Consider the following regular expression −
$$\mathrm{'[A \:-\: z][a \:-\: z]^{*}\:' | '\:['A \:-\: Za \:-\: z0 \:-\: 9]^{*}\:' | '\:['A \:-\: Za \:-\: z][A \:-\: Za \:-\: z]'}$$
This expression can be translated into regular expression notation as −
$$\mathrm{(A \:+\: B \:+\: \dotso \:+\: Z)(a \:+\: b \:+\: \dotso \:+\: z)^{*} \:+\: (\varepsilon \:+\: (A \:+\: B \:+\: \dotso \:+\: Z)(a \:+\: b \:+\: \dotso \:+\: z)^{*} \:0 \:+\: 1 \:+\: \dotso \:+\: 9)^{*} \:+\: (ε \:+\: (A \:+\: B \:+\: \dotso \:+\: Z)(A \:+\: B \:+\: \dotso \:+\: Z))}$$
Where "..." represents a blank space.
This regular expression can be used to represent addresses like "Ithaca NY," "Buffalo NY," and so on. It defines three alternative patterns −
| Patterns | Description |
|---|---|
| [A - z][a - z]* | This pattern matches a word starting with a capital letter followed by zero or more lowercase letters. This would match "Ithaca" and "Buffalo" in our address examples. |
| ['A - Za - z0 - 9]* | This pattern matches an optional alphanumeric string. This would match the empty string before "NY" in our address examples, as well as potential house numbers or street names that might contain numbers. |
| ['A - Za - z][A - Za - z] | This pattern matches a two-letter uppercase string, such as "NY" in our examples. |
Finding Patterns in Text
Let us look at finding patterns in text. We can use regular expressions for another common application to find specific patterns in text, particularly for tasks like text search and data extraction.

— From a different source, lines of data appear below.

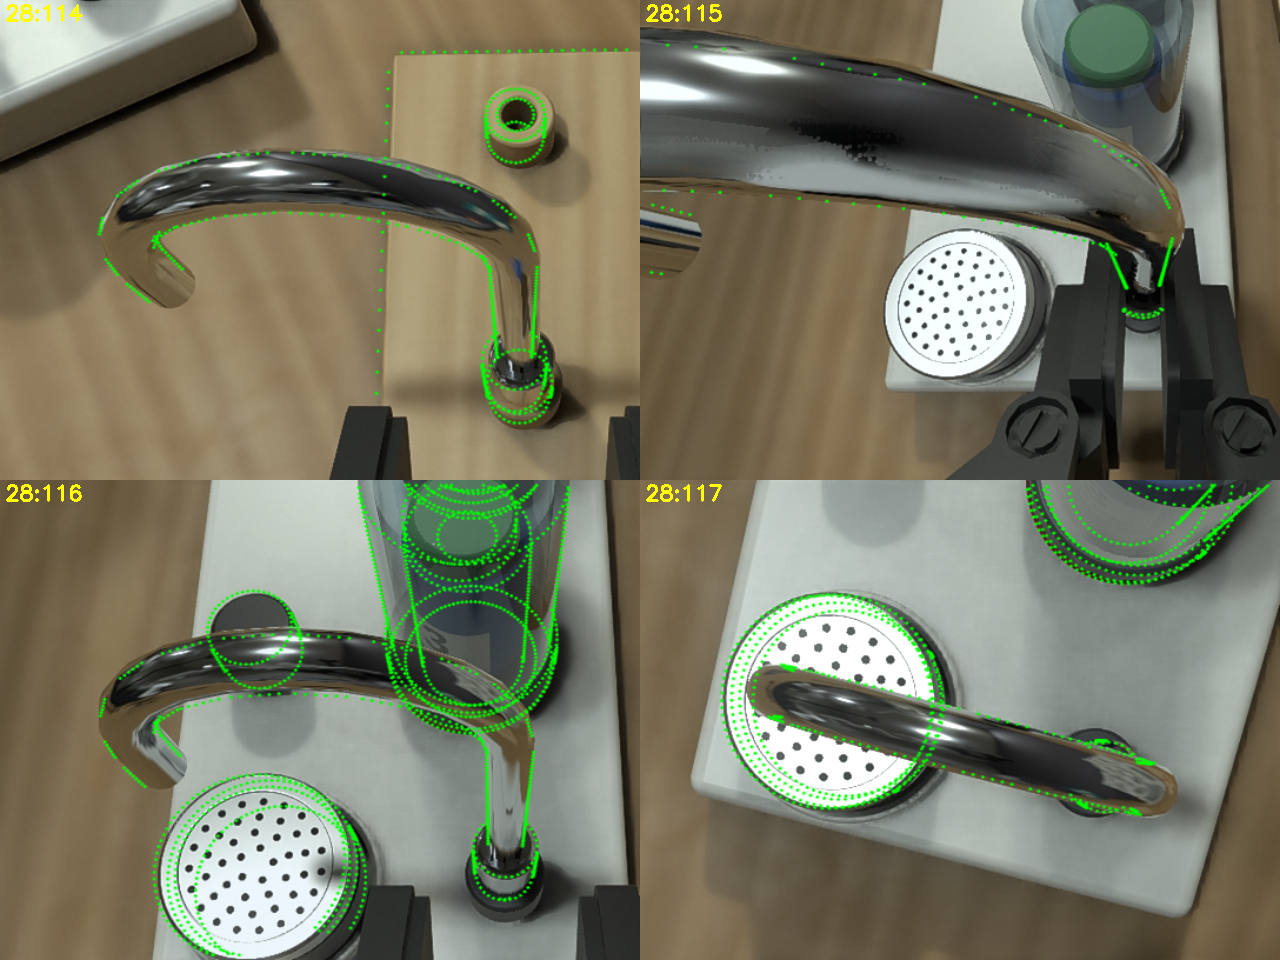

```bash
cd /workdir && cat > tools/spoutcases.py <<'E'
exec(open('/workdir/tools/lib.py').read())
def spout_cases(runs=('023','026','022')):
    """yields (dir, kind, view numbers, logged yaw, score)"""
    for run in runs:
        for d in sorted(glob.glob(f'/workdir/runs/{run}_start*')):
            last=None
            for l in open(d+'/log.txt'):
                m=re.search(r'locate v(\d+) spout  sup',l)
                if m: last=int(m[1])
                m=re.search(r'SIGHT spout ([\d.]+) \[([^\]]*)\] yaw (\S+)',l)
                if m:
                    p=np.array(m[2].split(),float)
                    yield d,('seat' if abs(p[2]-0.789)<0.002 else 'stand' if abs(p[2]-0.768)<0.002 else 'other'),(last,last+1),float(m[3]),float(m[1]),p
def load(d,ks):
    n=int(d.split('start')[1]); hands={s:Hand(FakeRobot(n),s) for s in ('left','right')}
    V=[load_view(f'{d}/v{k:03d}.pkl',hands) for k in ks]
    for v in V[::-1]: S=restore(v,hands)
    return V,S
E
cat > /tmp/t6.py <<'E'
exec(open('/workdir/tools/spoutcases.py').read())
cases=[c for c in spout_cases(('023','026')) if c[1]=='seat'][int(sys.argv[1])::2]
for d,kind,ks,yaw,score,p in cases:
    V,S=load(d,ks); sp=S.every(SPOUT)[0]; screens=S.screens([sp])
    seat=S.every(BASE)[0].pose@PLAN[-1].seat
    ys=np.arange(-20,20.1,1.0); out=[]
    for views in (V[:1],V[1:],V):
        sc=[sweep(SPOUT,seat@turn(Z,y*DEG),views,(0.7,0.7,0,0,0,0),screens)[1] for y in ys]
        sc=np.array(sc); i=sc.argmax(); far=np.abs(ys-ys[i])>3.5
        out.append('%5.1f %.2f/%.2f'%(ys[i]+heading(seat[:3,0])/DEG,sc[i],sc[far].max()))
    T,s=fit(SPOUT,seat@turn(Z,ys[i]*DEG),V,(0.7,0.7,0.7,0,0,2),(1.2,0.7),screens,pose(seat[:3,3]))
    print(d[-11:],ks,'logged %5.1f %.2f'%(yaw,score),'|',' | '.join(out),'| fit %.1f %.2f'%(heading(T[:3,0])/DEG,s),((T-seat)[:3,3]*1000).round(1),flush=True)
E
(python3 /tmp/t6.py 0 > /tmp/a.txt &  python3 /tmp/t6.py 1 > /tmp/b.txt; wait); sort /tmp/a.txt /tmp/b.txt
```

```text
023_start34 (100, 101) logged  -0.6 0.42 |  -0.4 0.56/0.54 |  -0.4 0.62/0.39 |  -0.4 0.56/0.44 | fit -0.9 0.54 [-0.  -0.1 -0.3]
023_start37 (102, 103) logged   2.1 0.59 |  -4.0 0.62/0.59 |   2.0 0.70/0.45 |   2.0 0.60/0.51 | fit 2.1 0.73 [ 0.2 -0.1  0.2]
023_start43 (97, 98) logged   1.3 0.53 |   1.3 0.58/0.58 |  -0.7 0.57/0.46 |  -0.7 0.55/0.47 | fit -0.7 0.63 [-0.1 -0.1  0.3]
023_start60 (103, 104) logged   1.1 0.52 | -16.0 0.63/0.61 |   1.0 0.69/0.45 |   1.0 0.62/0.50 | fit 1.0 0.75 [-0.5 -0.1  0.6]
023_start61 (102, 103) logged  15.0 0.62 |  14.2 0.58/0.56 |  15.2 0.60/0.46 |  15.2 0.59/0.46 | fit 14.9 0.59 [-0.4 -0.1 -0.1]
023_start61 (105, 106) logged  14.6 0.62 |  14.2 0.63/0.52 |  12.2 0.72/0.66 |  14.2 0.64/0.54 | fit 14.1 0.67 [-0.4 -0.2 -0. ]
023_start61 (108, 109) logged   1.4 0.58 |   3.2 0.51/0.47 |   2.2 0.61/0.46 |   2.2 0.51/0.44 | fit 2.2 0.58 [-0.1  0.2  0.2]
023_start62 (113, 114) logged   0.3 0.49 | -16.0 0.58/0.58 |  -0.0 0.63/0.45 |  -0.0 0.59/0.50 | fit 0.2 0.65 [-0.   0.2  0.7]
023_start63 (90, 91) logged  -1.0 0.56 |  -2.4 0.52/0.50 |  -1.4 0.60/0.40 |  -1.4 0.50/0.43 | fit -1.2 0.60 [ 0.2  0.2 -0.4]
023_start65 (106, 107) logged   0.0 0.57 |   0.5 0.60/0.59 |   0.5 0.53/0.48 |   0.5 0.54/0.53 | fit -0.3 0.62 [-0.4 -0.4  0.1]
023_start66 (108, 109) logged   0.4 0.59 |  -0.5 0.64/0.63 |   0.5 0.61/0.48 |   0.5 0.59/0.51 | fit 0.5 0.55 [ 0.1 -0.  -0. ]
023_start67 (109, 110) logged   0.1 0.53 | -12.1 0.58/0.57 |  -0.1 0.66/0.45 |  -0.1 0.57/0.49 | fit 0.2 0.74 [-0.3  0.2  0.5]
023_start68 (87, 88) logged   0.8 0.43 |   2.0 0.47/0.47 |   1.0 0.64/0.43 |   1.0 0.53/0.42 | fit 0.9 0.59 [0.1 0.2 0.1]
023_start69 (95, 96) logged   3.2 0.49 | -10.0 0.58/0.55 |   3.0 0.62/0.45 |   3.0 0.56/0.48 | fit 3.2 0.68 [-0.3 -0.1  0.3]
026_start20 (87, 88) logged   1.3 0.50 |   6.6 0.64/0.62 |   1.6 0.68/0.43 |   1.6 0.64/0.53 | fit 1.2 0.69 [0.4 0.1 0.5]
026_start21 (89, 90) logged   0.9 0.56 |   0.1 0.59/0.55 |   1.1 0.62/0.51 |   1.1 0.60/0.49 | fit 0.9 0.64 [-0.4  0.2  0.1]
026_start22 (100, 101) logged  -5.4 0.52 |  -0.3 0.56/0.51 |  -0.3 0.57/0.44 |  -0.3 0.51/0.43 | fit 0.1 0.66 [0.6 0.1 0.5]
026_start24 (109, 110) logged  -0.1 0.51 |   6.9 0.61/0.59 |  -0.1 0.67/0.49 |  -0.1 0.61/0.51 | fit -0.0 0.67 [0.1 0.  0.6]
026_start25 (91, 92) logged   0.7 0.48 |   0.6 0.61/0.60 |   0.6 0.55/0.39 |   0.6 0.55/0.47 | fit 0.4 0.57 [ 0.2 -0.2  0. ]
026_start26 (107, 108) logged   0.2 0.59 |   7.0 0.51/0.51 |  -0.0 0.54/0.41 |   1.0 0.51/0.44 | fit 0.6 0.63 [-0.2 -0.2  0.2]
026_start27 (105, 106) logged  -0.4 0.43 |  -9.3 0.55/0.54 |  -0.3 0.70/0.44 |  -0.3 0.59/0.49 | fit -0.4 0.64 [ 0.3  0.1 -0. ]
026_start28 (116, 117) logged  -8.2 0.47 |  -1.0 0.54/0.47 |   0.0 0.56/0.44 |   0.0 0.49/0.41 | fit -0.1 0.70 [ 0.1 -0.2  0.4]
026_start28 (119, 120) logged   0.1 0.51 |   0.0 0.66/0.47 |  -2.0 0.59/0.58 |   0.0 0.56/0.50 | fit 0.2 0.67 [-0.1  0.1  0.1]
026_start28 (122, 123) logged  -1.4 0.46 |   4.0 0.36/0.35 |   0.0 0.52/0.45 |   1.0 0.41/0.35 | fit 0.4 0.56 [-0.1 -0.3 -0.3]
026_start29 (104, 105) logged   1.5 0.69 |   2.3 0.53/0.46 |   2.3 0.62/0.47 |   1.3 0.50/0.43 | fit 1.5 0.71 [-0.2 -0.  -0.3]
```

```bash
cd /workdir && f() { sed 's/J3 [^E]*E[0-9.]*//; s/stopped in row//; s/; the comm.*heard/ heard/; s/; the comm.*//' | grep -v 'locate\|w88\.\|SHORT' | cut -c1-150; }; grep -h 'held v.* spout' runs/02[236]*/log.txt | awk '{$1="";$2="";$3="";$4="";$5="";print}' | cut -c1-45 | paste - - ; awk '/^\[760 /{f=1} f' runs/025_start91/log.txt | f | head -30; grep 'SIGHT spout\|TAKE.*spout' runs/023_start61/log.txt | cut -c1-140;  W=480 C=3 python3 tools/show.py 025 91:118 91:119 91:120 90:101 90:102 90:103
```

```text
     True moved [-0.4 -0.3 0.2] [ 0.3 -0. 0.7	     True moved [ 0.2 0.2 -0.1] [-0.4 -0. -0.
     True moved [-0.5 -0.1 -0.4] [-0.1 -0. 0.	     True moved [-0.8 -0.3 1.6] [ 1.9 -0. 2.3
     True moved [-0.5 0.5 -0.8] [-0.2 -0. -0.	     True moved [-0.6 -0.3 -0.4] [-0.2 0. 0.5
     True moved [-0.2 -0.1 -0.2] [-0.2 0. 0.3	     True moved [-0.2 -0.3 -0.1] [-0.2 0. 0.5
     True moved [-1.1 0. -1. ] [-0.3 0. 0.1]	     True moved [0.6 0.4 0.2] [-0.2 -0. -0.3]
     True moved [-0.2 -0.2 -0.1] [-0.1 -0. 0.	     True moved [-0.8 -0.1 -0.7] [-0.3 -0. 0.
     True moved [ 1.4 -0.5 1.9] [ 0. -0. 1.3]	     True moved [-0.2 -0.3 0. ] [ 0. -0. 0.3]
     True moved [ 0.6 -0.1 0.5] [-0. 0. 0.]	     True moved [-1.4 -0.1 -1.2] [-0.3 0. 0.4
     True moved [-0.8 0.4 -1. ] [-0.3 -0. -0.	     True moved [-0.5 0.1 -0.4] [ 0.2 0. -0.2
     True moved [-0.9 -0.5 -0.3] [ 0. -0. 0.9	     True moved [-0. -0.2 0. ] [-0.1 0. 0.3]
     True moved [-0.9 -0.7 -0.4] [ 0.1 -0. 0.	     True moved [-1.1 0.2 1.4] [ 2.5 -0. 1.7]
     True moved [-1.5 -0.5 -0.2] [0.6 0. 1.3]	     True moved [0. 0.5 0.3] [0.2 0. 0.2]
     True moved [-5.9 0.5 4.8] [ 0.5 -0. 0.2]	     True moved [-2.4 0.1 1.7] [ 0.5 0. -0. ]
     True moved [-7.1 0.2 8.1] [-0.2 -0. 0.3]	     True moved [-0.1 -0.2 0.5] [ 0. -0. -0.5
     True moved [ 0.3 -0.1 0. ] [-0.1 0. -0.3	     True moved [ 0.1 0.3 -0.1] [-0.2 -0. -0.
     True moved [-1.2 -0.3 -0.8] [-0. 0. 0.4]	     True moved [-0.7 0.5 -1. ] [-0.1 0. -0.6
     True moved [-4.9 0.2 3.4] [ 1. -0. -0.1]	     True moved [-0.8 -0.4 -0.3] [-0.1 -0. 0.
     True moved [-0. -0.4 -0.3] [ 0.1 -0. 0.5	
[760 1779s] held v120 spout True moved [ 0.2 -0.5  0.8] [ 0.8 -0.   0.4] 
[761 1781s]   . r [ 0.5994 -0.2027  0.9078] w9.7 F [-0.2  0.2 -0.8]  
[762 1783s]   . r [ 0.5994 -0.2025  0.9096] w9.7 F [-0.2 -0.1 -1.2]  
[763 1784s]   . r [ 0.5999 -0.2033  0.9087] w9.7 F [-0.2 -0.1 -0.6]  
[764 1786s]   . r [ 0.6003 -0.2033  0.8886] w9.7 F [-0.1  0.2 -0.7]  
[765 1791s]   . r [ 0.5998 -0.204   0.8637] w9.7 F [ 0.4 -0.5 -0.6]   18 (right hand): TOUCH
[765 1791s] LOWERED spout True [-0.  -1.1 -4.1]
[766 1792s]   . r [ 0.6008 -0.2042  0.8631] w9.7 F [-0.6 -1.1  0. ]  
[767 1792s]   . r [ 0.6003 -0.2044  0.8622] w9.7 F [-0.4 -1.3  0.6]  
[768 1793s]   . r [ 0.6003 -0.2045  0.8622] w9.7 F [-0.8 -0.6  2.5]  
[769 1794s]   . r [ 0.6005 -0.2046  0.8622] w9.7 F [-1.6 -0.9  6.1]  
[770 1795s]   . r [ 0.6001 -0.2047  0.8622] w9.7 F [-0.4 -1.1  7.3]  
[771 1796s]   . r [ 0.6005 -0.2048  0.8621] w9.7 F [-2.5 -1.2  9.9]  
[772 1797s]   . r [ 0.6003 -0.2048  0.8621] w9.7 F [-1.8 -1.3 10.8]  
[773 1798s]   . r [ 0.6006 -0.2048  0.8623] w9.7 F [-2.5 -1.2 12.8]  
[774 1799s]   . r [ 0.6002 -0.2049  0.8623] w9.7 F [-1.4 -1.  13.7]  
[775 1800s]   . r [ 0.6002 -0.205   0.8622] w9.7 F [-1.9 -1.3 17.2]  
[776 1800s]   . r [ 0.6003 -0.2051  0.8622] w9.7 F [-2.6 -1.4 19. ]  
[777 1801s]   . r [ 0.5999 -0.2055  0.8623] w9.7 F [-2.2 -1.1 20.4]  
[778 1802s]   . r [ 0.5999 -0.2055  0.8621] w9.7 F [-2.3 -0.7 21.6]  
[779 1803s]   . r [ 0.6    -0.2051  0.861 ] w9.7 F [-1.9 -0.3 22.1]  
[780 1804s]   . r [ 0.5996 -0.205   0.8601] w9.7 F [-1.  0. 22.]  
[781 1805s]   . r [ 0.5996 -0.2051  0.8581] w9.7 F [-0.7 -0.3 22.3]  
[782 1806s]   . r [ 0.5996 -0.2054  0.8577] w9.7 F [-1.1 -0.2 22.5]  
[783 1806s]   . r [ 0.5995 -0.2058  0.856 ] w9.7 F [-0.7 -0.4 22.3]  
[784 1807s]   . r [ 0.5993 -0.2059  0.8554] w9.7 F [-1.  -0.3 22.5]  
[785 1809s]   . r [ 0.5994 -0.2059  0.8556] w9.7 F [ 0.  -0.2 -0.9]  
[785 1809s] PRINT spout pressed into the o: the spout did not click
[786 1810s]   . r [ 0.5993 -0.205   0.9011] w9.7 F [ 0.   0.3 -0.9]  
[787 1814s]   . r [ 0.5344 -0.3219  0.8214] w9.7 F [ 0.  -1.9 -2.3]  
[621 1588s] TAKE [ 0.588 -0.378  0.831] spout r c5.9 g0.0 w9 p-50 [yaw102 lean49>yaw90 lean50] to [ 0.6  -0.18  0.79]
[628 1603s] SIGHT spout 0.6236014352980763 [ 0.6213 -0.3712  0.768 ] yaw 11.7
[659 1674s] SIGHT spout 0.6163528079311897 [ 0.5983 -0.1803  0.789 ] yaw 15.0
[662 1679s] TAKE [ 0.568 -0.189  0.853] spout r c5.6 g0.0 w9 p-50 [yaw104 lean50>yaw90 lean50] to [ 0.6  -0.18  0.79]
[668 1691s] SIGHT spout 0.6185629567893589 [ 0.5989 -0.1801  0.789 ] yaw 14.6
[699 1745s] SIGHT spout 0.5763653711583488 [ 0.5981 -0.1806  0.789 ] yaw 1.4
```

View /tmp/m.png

Consider the following incomplete Regular Expression for finding addresses within a web page −
$$\mathrm{'[0 \:-\: 9] \:+\: [\:][A \:-\: Z][a \:-\: z]^{*}[ \:]'|'[A \:-\: Z][a \:-\: z]^{*}[\: ]'|'[A \:-\: Z][a \:-\: z]^{*}[\: ][A \:-\: Z][a \:-\: z]^{*}[ \:]'}$$
'(Street|ST|street|st)'|'(Avenue|AVE|avenue|ave)'|'(Road|RD|road|rd)'|'(Blvd|BLVD|blvd)'
Let us understand the terms −
The numbers and Street Names
The first part of the expression matches different combinations of numbers and street names −
| Patterns | Description |
|---|---|
| [0 - 9] + [ ][A - Z][a - z]*[ ] | Matches house numbers followed by a street name starting with a capital letter. |
| [A - Z][a - z]*[ ] | Matches street names starting with a capital letter. |
| [A - Z][a - z]*[ ][A - Z][a - z]*[ ] | Matches two-word street names, both starting with capital letters. |
The second part matches common street type abbreviations, including "Street", "Avenue", "Road", and "Boulevard", in both uppercase and lowercase variations.
Conclusion
Regular expressions are a useful technique in automata theory as well as in other domains. Applications of regular expressions are diverse, ranging from operating system commands to lexical analysis in compilers and pattern searching etc.
In this chapter, we highlighted the core concepts of UNIX regular expressions, operators, and special notations with examples for a clear understanding on their applications.